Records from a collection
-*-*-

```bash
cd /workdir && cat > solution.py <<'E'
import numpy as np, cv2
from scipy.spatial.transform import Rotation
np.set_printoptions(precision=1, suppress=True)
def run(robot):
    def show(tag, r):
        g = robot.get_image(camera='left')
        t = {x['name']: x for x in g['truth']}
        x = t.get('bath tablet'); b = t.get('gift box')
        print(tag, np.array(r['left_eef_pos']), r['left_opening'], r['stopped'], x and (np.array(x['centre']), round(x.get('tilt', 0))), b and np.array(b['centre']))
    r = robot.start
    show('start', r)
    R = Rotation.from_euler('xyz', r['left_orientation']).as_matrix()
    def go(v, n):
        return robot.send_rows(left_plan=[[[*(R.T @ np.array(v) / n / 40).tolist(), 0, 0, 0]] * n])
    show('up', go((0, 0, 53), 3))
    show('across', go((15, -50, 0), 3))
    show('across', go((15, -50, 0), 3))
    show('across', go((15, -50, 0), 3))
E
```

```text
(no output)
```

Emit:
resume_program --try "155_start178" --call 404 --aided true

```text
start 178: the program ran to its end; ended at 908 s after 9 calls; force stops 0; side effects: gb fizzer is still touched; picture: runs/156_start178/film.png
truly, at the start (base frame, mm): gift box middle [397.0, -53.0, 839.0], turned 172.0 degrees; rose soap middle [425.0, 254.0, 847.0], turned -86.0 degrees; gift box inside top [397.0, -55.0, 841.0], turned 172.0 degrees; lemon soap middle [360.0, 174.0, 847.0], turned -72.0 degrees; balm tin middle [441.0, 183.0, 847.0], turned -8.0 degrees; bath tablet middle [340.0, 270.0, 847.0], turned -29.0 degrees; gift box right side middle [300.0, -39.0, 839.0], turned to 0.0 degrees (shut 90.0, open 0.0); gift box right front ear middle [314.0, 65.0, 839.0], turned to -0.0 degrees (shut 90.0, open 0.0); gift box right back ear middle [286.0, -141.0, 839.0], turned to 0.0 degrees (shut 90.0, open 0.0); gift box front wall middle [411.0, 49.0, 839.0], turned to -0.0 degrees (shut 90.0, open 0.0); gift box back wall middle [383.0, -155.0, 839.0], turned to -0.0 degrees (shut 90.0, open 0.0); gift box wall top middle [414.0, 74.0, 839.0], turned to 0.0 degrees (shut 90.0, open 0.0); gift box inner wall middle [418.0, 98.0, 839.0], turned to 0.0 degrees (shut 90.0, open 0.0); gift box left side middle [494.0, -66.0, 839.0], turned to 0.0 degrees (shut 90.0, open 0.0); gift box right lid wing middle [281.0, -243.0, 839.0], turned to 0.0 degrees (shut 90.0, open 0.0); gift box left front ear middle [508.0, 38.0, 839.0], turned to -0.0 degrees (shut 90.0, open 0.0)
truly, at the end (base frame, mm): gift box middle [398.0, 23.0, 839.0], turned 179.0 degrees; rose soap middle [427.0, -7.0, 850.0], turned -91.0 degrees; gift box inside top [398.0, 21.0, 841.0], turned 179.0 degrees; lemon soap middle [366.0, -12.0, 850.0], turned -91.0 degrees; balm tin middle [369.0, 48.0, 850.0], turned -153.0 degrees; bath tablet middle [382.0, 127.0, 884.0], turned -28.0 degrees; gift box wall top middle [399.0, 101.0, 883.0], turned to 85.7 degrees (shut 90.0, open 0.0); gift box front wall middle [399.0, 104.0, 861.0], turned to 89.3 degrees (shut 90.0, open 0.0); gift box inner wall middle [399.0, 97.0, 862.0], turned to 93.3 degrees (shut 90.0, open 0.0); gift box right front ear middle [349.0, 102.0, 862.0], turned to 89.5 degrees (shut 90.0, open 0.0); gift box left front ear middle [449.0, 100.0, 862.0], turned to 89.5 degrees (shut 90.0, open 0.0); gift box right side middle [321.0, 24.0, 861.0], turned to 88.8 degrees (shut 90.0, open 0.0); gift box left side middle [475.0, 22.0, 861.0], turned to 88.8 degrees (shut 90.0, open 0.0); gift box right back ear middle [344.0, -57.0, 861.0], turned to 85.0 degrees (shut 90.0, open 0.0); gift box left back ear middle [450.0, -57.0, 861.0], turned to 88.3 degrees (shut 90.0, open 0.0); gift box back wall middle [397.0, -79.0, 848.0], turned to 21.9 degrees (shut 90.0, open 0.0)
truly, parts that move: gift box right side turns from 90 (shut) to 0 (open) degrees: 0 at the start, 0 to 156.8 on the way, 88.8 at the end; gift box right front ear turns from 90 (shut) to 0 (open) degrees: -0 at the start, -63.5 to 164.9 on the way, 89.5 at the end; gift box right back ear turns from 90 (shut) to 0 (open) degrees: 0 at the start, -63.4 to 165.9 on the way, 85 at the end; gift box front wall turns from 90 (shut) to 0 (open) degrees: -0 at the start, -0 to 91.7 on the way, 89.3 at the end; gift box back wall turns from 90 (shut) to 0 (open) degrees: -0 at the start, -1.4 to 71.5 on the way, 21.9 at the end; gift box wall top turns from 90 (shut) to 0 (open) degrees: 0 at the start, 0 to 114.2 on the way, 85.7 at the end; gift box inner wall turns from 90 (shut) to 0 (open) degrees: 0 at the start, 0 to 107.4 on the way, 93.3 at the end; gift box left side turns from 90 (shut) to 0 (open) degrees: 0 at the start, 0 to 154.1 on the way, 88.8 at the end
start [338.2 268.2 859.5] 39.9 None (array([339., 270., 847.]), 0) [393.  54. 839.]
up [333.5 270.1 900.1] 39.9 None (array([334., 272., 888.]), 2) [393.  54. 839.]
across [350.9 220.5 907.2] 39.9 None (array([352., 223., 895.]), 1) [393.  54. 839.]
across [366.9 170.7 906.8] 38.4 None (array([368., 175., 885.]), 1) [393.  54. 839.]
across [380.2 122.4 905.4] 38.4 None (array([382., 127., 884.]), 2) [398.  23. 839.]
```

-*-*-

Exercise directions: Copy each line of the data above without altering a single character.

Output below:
```bash
cd /workdir && cat > solution.py <<'E'
import numpy as np, cv2
from scipy.spatial.transform import Rotation
np.set_printoptions(precision=1, suppress=True)
def run(robot):
    def show(tag, r):
        g = robot.get_image(camera='left')
        t = {x['name']: x for x in g['truth']}
        x = t.get('bath tablet'); b = t.get('gift box')
        print(tag, np.array(r['left_eef_pos']), r['left_opening'], r['stopped'], x and (np.array(x['centre']), round(x.get('tilt', 0))), b and np.array(b['centre']))
    r = robot.start
    show('start', r)
    R = Rotation.from_euler('xyz', r['left_orientation']).as_matrix()
    def go(v, n):
        return robot.send_rows(left_plan=[[[*(R.T @ np.array(v) / n / 40).tolist(), 0, 0, 0]] * n])
    show('up', go((0, 0, 53), 3))
    show('across', go((15, -50, 0), 3))
    show('across', go((15, -50, 0), 3))
    show('across', go((15, -50, 0), 3))
E
```

```text
(no output)
```

Emit:
resume_program --try "155_start178" --call 404 --aided true

```text
start 178: the program ran to its end; ended at 908 s after 9 calls; force stops 0; side effects: gb fizzer is still touched; picture: runs/156_start178/film.png
truly, at the start (base frame, mm): gift box middle [397.0, -53.0, 839.0], turned 172.0 degrees; rose soap middle [425.0, 254.0, 847.0], turned -86.0 degrees; gift box inside top [397.0, -55.0, 841.0], turned 172.0 degrees; lemon soap middle [360.0, 174.0, 847.0], turned -72.0 degrees; balm tin middle [441.0, 183.0, 847.0], turned -8.0 degrees; bath tablet middle [340.0, 270.0, 847.0], turned -29.0 degrees; gift box right side middle [300.0, -39.0, 839.0], turned to 0.0 degrees (shut 90.0, open 0.0); gift box right front ear middle [314.0, 65.0, 839.0], turned to -0.0 degrees (shut 90.0, open 0.0); gift box right back ear middle [286.0, -141.0, 839.0], turned to 0.0 degrees (shut 90.0, open 0.0); gift box front wall middle [411.0, 49.0, 839.0], turned to -0.0 degrees (shut 90.0, open 0.0); gift box back wall middle [383.0, -155.0, 839.0], turned to -0.0 degrees (shut 90.0, open 0.0); gift box wall top middle [414.0, 74.0, 839.0], turned to 0.0 degrees (shut 90.0, open 0.0); gift box inner wall middle [418.0, 98.0, 839.0], turned to 0.0 degrees (shut 90.0, open 0.0); gift box left side middle [494.0, -66.0, 839.0], turned to 0.0 degrees (shut 90.0, open 0.0); gift box right lid wing middle [281.0, -243.0, 839.0], turned to 0.0 degrees (shut 90.0, open 0.0); gift box left front ear middle [508.0, 38.0, 839.0], turned to -0.0 degrees (shut 90.0, open 0.0)
truly, at the end (base frame, mm): gift box middle [398.0, 23.0, 839.0], turned 179.0 degrees; rose soap middle [427.0, -7.0, 850.0], turned -91.0 degrees; gift box inside top [398.0, 21.0, 841.0], turned 179.0 degrees; lemon soap middle [366.0, -12.0, 850.0], turned -91.0 degrees; balm tin middle [369.0, 48.0, 850.0], turned -153.0 degrees; bath tablet middle [382.0, 127.0, 884.0], turned -28.0 degrees; gift box wall top middle [399.0, 101.0, 883.0], turned to 85.7 degrees (shut 90.0, open 0.0); gift box front wall middle [399.0, 104.0, 861.0], turned to 89.3 degrees (shut 90.0, open 0.0); gift box inner wall middle [399.0, 97.0, 862.0], turned to 93.3 degrees (shut 90.0, open 0.0); gift box right front ear middle [349.0, 102.0, 862.0], turned to 89.5 degrees (shut 90.0, open 0.0); gift box left front ear middle [449.0, 100.0, 862.0], turned to 89.5 degrees (shut 90.0, open 0.0); gift box right side middle [321.0, 24.0, 861.0], turned to 88.8 degrees (shut 90.0, open 0.0); gift box left side middle [475.0, 22.0, 861.0], turned to 88.8 degrees (shut 90.0, open 0.0); gift box right back ear middle [344.0, -57.0, 861.0], turned to 85.0 degrees (shut 90.0, open 0.0); gift box left back ear middle [450.0, -57.0, 861.0], turned to 88.3 degrees (shut 90.0, open 0.0); gift box back wall middle [397.0, -79.0, 848.0], turned to 21.9 degrees (shut 90.0, open 0.0)
truly, parts that move: gift box right side turns from 90 (shut) to 0 (open) degrees: 0 at the start, 0 to 156.8 on the way, 88.8 at the end; gift box right front ear turns from 90 (shut) to 0 (open) degrees: -0 at the start, -63.5 to 164.9 on the way, 89.5 at the end; gift box right back ear turns from 90 (shut) to 0 (open) degrees: 0 at the start, -63.4 to 165.9 on the way, 85 at the end; gift box front wall turns from 90 (shut) to 0 (open) degrees: -0 at the start, -0 to 91.7 on the way, 89.3 at the end; gift box back wall turns from 90 (shut) to 0 (open) degrees: -0 at the start, -1.4 to 71.5 on the way, 21.9 at the end; gift box wall top turns from 90 (shut) to 0 (open) degrees: 0 at the start, 0 to 114.2 on the way, 85.7 at the end; gift box inner wall turns from 90 (shut) to 0 (open) degrees: 0 at the start, 0 to 107.4 on the way, 93.3 at the end; gift box left side turns from 90 (shut) to 0 (open) degrees: 0 at the start, 0 to 154.1 on the way, 88.8 at the end
start [338.2 268.2 859.5] 39.9 None (array([339., 270., 847.]), 0) [393.  54. 839.]
up [333.5 270.1 900.1] 39.9 None (array([334., 272., 888.]), 2) [393.  54. 839.]
across [350.9 220.5 907.2] 39.9 None (array([352., 223., 895.]), 1) [393.  54. 839.]
across [366.9 170.7 906.8] 38.4 None (array([368., 175., 885.]), 1) [393.  54. 839.]
across [380.2 122.4 905.4] 38.4 None (array([382., 127., 884.]), 2) [398.  23. 839.]
```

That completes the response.